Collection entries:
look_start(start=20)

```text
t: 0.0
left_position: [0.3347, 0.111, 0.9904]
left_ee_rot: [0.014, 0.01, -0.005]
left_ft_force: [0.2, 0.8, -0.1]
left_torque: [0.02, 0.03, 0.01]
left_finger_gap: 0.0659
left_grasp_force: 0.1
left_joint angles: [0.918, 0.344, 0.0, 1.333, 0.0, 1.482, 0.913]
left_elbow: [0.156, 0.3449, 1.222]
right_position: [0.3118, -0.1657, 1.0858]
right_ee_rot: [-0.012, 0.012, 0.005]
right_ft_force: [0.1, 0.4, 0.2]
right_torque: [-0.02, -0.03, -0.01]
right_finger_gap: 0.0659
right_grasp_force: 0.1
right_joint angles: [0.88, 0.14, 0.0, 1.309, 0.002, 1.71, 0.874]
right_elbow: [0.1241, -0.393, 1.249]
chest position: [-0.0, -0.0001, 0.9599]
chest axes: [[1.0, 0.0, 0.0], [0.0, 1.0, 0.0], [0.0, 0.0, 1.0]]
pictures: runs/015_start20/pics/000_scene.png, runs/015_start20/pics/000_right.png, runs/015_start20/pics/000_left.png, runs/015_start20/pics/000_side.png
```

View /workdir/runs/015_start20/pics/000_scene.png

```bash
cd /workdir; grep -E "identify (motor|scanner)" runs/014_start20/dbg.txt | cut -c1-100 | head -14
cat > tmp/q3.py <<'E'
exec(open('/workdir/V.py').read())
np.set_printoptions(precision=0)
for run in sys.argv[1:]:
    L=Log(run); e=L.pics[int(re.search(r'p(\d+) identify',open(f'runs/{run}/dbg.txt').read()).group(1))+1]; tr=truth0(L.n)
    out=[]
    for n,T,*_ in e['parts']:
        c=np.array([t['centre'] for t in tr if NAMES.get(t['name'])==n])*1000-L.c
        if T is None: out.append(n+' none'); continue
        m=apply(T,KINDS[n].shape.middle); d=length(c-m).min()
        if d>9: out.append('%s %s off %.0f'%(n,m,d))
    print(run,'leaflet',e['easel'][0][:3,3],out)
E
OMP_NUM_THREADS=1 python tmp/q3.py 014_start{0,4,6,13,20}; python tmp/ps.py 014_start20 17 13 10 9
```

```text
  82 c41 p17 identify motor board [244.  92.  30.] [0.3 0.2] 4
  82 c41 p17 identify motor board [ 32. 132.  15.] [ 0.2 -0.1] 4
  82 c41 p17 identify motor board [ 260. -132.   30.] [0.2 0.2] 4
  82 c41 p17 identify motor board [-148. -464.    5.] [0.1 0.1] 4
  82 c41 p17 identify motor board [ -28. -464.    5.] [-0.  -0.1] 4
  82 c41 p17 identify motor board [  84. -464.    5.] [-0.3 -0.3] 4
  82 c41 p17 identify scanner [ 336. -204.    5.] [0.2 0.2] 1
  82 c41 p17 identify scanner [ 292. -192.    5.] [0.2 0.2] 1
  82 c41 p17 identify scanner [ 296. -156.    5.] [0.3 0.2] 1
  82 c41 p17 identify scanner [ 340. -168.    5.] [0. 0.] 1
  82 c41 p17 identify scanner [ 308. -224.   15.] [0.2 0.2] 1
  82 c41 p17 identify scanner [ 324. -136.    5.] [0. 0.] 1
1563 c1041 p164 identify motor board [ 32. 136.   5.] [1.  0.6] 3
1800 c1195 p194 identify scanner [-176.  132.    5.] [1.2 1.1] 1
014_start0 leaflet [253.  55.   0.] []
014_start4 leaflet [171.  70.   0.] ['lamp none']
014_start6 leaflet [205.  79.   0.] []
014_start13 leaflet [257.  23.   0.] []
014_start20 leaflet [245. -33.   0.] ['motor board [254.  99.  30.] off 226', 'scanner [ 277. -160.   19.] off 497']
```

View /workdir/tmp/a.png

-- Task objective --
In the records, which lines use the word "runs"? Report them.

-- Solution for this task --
pictures: runs/015_start20/pics/000_scene.png, runs/015_start20/pics/000_right.png, runs/015_start20/pics/000_left.png, runs/015_start20/pics/000_side.png
View /workdir/runs/015_start20/pics/000_scene.png
cd /workdir; grep -E "identify (motor|scanner)" runs/014_start20/dbg.txt | cut -c1-100 | head -14
    L=Log(run); e=L.pics[int(re.search(r'p(\d+) identify',open(f'runs/{run}/dbg.txt').read()).group(1))+1]; tr=truth0(L.n)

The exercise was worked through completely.